Mas ele deliberadamente optou por mantê-la afastada, porque queria que ela encontrasse uma razão para viver além dele.

'Não há ninguém neste mundo que valha a pena percorrer esse caminho sombrio comigo. Essa é minha punição… meu destino… Então, Sansa… trilhe seu próprio caminho—longe da minha sombra.'

'Até logo, meu veneno doce.'

Embora essas palavras nunca tenham saído de seus lábios, Sansa as entendeu apenas olhando para seu rosto.

Ela puxou-o sem pensar, com a boca aberta para falar—mas, no final, nenhuma palavra saiu.

Sim, ela o tinha amado, e isso não foi um erro.

Mas o vínculo que construíram—um vínculo onde cada um dependia do outro—desmoronou bem rápido demais.

Ao contrário dela, Frey sabia que isso aconteceria mais cedo ou mais tarde. Ele havia simplesmente estado lá por ela quando ela não tinha ninguém, e agora que ela tinha outro motivo para continuar… ele, silenciosa e gentilmente, deu um passo para trás.

Sem barulho. Sem confusão. Apenas abrindo o caminho… e partindo.

Sansa entendeu isso, mas percebeu tarde demais. Frey tinha ido embora antes dela, e ela não conseguiu dizer uma palavra. Porque tudo que levou a isso era verdade.

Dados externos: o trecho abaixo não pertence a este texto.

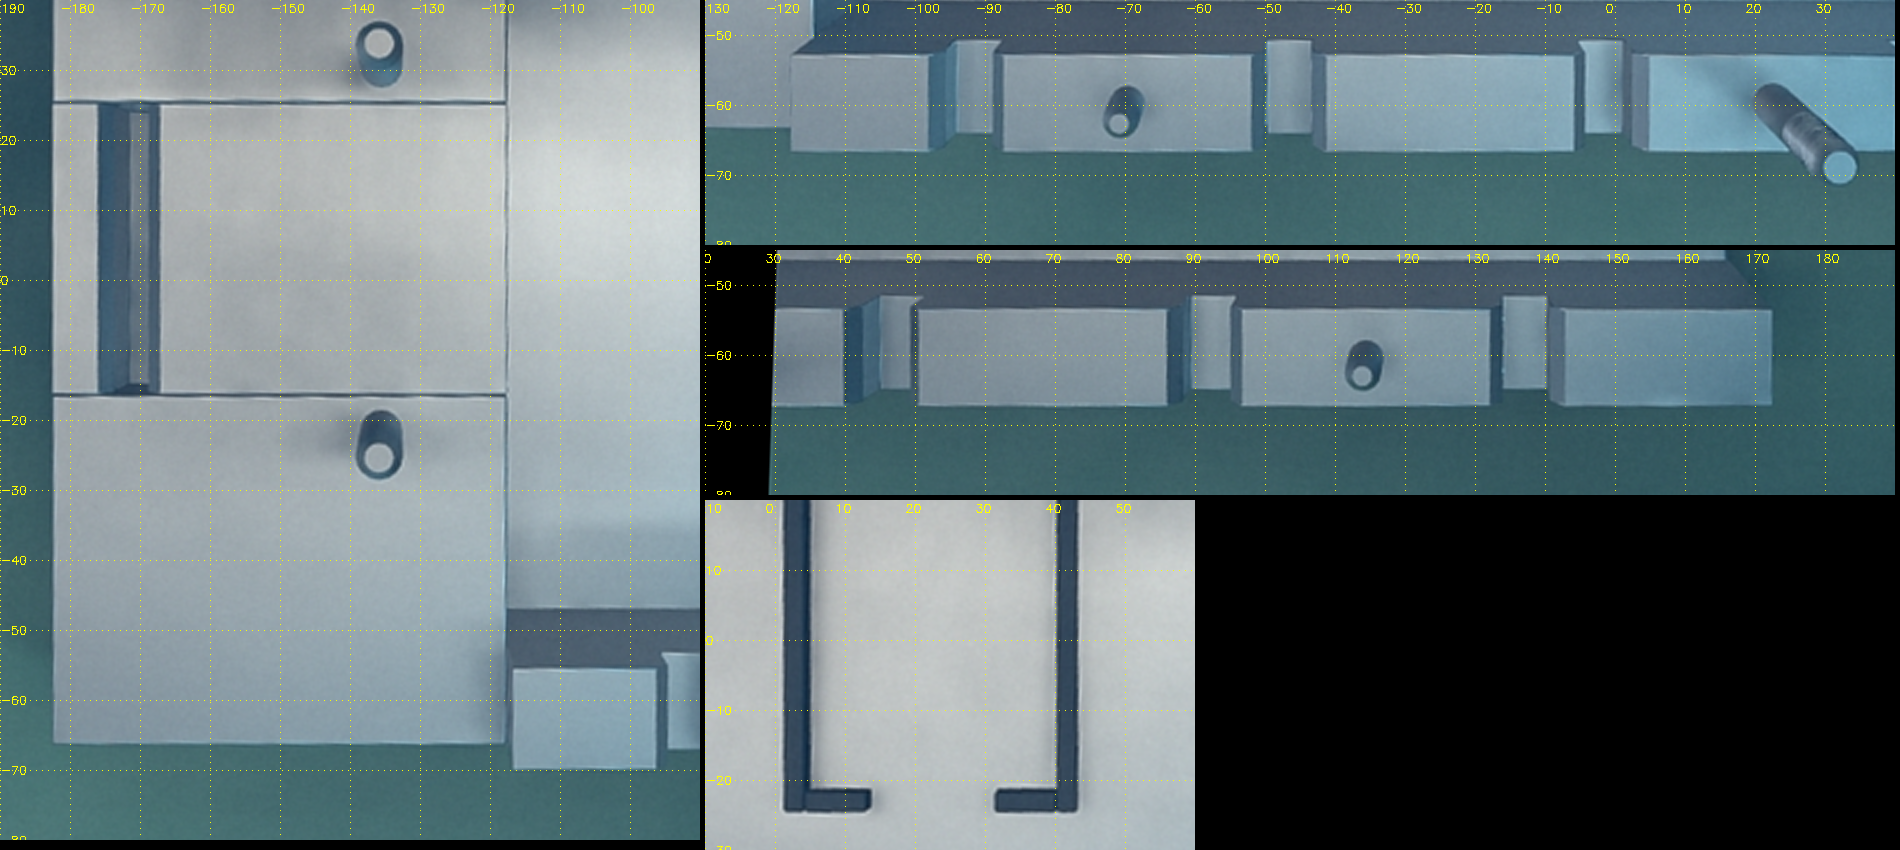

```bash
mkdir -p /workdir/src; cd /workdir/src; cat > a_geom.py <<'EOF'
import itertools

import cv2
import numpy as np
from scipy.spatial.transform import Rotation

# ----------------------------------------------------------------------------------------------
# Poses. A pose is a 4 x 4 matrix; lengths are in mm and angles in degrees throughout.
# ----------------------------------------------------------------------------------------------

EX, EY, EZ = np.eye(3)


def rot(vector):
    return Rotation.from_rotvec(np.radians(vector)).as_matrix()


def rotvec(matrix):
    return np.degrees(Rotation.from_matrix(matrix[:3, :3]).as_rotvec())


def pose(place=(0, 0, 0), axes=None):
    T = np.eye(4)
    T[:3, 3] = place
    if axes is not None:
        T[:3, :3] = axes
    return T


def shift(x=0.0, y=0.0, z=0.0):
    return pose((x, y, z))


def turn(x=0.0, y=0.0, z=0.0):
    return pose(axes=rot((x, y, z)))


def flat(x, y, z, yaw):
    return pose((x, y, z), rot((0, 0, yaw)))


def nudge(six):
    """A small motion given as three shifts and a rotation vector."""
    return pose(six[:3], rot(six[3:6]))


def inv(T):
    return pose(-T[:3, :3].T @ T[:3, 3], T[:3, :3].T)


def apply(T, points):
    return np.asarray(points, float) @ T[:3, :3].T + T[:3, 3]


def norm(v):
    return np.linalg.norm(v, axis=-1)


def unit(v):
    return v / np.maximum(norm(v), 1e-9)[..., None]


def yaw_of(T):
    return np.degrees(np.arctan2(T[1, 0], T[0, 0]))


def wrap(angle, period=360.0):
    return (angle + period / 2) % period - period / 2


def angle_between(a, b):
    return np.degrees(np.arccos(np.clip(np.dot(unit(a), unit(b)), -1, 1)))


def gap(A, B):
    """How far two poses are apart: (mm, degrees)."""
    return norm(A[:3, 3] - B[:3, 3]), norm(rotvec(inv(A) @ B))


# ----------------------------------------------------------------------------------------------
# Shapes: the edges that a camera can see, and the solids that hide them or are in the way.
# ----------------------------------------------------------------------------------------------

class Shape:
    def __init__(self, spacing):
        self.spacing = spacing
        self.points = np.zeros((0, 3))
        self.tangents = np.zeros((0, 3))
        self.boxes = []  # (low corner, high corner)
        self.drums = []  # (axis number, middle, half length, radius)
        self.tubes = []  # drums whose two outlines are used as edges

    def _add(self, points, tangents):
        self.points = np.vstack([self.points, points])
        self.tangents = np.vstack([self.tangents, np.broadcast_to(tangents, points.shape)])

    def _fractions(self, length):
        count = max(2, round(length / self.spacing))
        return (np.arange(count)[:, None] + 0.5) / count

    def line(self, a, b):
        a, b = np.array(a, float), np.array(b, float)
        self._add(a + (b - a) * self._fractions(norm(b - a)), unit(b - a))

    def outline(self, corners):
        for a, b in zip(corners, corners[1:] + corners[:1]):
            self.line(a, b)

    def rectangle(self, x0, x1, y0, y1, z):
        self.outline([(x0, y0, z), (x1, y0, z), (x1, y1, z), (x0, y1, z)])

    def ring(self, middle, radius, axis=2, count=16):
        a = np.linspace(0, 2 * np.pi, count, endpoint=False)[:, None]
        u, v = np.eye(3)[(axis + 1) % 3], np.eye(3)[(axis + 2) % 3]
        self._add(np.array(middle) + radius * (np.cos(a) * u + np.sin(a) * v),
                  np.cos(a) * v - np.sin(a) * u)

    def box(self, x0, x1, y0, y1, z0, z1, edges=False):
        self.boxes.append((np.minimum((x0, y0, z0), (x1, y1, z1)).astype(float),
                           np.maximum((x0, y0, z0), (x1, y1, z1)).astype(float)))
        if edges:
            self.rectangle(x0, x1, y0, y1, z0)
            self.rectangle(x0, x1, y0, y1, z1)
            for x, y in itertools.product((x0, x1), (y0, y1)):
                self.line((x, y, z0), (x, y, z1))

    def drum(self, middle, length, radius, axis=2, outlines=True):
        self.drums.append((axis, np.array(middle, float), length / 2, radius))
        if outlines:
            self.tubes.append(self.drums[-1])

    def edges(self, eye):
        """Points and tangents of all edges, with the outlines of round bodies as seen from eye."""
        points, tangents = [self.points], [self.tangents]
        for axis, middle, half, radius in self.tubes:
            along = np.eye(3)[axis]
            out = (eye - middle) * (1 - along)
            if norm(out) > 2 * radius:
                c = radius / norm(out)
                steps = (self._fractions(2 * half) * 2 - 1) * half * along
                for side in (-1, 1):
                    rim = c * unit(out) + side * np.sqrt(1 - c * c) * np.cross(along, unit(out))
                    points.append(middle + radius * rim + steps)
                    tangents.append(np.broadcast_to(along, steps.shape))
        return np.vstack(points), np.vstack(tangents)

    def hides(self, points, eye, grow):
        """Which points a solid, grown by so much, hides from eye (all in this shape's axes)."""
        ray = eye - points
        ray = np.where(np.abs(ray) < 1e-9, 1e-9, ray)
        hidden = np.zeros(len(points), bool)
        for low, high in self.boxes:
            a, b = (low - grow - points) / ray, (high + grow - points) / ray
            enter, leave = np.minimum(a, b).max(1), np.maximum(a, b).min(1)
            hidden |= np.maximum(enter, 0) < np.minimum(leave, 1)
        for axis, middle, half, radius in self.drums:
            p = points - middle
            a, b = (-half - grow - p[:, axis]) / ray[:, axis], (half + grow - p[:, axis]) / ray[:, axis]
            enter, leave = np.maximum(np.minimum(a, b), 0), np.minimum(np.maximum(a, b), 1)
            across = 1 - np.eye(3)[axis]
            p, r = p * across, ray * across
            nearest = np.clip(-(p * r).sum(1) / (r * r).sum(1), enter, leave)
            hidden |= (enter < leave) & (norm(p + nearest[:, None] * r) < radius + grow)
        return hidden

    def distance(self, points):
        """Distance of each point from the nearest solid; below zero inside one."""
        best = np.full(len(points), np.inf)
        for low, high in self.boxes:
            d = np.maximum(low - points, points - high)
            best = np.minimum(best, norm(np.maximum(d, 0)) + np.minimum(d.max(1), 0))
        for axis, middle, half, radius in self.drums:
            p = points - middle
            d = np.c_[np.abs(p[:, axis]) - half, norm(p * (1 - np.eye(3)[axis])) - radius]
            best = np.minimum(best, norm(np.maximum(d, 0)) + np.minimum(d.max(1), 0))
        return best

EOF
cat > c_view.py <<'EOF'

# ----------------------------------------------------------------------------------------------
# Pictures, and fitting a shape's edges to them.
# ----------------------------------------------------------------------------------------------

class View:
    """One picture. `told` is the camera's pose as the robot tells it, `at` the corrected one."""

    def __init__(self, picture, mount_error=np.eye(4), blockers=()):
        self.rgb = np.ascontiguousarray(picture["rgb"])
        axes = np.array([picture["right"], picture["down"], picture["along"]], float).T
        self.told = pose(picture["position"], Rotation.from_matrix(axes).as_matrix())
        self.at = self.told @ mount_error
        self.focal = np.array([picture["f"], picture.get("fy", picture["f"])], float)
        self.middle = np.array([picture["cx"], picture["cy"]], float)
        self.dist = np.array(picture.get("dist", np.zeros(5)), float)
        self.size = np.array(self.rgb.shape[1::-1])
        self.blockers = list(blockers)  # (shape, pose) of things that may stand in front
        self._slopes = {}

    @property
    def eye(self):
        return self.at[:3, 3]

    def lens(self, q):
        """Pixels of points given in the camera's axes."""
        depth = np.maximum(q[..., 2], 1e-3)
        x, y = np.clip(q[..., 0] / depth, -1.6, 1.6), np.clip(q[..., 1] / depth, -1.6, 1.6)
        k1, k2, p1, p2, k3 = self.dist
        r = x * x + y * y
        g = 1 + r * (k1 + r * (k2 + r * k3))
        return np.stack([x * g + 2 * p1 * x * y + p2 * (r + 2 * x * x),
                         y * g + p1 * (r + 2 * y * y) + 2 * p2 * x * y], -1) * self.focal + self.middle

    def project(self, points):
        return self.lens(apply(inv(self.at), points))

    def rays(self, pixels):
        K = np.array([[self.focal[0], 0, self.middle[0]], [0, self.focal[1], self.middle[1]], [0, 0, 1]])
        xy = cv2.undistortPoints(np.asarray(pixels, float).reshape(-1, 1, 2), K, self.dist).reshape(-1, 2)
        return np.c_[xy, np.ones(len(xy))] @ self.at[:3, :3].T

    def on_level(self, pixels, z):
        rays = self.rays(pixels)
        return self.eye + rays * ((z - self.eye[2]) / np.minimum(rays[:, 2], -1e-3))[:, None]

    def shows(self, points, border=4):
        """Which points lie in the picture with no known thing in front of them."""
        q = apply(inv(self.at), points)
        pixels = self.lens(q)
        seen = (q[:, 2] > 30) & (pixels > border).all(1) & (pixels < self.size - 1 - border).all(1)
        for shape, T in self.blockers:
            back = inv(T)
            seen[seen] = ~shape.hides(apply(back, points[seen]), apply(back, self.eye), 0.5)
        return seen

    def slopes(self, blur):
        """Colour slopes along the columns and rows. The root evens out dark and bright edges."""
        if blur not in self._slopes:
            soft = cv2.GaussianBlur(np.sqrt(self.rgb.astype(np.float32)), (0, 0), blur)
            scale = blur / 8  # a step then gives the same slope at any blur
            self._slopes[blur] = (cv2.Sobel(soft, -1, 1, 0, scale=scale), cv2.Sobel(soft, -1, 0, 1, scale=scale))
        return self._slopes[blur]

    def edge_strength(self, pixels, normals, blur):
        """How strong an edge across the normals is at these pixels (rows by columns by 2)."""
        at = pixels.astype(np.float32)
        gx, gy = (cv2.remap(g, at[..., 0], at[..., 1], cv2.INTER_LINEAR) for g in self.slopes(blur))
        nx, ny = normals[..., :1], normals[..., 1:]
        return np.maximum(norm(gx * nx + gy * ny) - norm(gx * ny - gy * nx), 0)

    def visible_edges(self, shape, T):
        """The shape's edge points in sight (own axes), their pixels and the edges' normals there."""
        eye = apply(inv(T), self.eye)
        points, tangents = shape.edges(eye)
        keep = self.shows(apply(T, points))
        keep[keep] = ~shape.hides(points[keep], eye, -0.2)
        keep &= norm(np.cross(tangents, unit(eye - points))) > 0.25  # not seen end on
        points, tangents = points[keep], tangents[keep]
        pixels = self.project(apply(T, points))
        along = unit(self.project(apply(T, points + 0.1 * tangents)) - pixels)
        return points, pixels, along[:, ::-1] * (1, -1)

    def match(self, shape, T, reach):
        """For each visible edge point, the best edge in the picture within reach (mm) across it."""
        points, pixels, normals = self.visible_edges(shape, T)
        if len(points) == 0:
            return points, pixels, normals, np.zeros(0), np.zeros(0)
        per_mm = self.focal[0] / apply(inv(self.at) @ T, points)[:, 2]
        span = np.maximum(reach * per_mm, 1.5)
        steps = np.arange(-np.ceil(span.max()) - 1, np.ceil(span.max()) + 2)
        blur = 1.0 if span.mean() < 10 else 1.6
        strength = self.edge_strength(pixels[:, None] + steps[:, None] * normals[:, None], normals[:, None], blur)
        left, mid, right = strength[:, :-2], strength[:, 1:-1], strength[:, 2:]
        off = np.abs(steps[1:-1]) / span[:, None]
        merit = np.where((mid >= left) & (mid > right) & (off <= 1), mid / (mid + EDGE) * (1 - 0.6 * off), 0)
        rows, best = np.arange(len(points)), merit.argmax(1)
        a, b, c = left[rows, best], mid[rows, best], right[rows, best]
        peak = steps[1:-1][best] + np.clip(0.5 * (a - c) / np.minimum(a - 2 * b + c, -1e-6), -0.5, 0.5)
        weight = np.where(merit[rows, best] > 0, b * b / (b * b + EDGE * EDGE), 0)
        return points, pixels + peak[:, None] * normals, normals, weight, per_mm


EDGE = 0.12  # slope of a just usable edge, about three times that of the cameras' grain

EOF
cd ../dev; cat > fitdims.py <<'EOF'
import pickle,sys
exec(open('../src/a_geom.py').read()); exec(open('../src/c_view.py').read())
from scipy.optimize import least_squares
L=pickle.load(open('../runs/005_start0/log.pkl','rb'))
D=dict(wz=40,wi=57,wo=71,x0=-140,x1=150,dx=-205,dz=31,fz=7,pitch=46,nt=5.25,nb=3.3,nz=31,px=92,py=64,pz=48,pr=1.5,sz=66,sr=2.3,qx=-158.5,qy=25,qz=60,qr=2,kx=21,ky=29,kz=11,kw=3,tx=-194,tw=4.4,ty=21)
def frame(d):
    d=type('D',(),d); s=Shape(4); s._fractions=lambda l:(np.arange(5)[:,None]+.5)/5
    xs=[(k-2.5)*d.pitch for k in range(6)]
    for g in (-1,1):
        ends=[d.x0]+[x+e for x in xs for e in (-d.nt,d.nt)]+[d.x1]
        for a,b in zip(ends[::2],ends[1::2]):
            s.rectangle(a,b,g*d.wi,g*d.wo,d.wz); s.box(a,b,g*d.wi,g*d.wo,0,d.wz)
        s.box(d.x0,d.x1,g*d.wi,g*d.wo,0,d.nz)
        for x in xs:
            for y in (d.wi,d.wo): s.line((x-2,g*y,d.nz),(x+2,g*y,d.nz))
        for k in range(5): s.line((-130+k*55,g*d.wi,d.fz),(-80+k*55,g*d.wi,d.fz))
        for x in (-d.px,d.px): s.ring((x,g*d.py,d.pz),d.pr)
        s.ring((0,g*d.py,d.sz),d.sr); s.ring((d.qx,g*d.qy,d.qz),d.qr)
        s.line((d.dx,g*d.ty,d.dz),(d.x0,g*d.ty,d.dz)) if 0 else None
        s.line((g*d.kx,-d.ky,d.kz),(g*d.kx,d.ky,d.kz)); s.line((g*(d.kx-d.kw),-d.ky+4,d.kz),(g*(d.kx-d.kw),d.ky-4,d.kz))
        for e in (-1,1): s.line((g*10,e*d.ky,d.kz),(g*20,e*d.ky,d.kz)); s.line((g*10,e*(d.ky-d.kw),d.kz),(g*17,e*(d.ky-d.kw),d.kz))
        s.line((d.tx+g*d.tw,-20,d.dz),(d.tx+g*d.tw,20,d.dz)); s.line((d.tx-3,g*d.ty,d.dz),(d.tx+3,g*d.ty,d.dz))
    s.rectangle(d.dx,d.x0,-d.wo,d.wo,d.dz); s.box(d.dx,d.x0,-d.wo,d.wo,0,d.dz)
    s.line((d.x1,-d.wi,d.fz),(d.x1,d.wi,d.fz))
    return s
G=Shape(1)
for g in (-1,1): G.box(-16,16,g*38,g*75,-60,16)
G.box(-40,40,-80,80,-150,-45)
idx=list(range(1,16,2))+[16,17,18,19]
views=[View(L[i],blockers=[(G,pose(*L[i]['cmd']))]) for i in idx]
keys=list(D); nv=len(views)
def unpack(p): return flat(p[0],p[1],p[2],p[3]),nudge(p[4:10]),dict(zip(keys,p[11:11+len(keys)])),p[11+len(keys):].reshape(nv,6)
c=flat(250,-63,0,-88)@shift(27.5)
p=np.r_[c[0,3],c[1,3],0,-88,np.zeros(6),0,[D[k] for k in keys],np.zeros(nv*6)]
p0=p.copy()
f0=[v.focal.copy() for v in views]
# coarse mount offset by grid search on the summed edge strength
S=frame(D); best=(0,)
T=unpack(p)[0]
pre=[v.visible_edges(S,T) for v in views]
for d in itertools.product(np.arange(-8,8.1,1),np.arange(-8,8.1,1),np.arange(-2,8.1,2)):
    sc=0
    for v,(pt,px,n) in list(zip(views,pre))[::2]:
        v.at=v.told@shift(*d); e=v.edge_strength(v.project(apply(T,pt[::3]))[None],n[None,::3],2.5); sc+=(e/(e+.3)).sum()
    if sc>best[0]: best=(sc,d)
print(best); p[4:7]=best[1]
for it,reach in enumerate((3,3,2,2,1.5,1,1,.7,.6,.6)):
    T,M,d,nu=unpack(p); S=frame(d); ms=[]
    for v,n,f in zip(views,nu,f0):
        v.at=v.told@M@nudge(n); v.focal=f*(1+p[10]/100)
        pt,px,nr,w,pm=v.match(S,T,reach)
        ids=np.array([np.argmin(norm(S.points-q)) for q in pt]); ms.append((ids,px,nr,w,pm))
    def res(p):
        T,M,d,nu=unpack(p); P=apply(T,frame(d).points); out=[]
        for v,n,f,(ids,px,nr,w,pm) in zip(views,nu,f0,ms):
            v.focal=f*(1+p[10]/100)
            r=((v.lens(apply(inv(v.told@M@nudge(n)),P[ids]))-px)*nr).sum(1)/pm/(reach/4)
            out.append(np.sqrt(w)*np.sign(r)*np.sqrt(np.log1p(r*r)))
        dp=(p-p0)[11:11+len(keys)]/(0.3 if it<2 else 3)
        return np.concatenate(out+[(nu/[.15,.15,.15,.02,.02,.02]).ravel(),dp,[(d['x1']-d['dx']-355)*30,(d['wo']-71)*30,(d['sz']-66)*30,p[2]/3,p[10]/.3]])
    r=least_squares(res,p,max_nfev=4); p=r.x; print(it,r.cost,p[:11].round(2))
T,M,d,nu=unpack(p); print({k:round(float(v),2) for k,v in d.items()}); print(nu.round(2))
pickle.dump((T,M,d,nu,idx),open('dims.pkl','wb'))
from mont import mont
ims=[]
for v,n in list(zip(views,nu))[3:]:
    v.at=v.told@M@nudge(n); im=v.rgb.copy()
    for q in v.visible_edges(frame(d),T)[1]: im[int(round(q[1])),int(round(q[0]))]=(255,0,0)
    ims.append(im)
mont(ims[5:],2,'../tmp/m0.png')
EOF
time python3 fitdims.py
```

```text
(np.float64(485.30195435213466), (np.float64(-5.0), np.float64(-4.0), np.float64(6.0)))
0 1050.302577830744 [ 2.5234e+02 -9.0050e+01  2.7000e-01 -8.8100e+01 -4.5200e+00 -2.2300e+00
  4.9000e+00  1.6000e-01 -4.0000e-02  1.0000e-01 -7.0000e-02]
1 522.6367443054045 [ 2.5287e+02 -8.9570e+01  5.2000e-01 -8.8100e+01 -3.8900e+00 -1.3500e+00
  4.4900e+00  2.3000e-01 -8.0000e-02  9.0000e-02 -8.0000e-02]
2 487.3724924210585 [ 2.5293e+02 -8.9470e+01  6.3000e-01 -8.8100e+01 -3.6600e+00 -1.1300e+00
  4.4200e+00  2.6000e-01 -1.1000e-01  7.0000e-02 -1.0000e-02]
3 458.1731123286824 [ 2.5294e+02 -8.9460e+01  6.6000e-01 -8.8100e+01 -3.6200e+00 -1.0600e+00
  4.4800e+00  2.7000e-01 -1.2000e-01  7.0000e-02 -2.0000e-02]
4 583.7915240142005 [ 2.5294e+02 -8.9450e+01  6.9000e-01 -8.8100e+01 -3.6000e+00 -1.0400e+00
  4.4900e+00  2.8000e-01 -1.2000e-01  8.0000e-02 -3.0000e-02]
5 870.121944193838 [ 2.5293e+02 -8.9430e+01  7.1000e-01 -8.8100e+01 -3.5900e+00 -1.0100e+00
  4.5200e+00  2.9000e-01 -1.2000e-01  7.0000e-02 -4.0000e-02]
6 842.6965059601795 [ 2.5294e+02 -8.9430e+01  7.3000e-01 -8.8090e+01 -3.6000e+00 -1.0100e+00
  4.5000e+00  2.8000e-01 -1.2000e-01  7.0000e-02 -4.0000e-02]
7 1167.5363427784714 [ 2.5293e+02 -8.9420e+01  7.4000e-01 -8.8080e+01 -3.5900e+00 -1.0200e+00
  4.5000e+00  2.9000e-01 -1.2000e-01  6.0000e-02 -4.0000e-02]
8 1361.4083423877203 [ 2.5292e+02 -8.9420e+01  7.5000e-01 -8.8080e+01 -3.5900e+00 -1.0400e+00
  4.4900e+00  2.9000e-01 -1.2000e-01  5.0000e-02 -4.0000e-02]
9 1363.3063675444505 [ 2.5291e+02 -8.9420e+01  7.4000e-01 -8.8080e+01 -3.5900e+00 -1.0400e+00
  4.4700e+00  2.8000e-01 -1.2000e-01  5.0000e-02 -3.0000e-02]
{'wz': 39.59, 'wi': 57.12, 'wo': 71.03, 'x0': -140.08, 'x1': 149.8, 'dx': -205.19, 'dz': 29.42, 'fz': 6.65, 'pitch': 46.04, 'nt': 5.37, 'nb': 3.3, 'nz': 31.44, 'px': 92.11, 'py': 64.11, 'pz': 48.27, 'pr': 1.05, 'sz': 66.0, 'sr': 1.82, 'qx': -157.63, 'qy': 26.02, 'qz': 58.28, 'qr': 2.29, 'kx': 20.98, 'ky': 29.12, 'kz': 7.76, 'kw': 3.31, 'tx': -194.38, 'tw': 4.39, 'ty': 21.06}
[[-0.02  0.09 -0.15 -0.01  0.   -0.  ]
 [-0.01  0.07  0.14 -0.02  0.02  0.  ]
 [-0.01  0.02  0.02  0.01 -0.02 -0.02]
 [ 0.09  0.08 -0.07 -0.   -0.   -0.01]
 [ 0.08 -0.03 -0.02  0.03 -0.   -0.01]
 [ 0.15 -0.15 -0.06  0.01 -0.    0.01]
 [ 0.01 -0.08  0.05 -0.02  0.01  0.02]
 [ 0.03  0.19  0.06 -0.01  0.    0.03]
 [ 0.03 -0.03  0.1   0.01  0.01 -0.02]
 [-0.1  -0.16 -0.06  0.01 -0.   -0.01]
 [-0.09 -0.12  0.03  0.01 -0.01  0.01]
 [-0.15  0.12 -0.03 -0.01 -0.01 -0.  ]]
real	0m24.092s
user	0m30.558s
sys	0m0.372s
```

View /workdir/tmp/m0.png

Nunca tinha sido justo com ela—nem uma única vez.

Ele a deixou sem escolha a não ser assistir de longe.

E assim, Frey Starlight desapareceu com seus companheiros, deixando o restante para trás neste lado do mundo.

Neste momento, ninguém poderia imaginar a magnitude do desastre que estava por acontecer na Ilha Sagrada de Sicília… um desastre que mudaria tudo.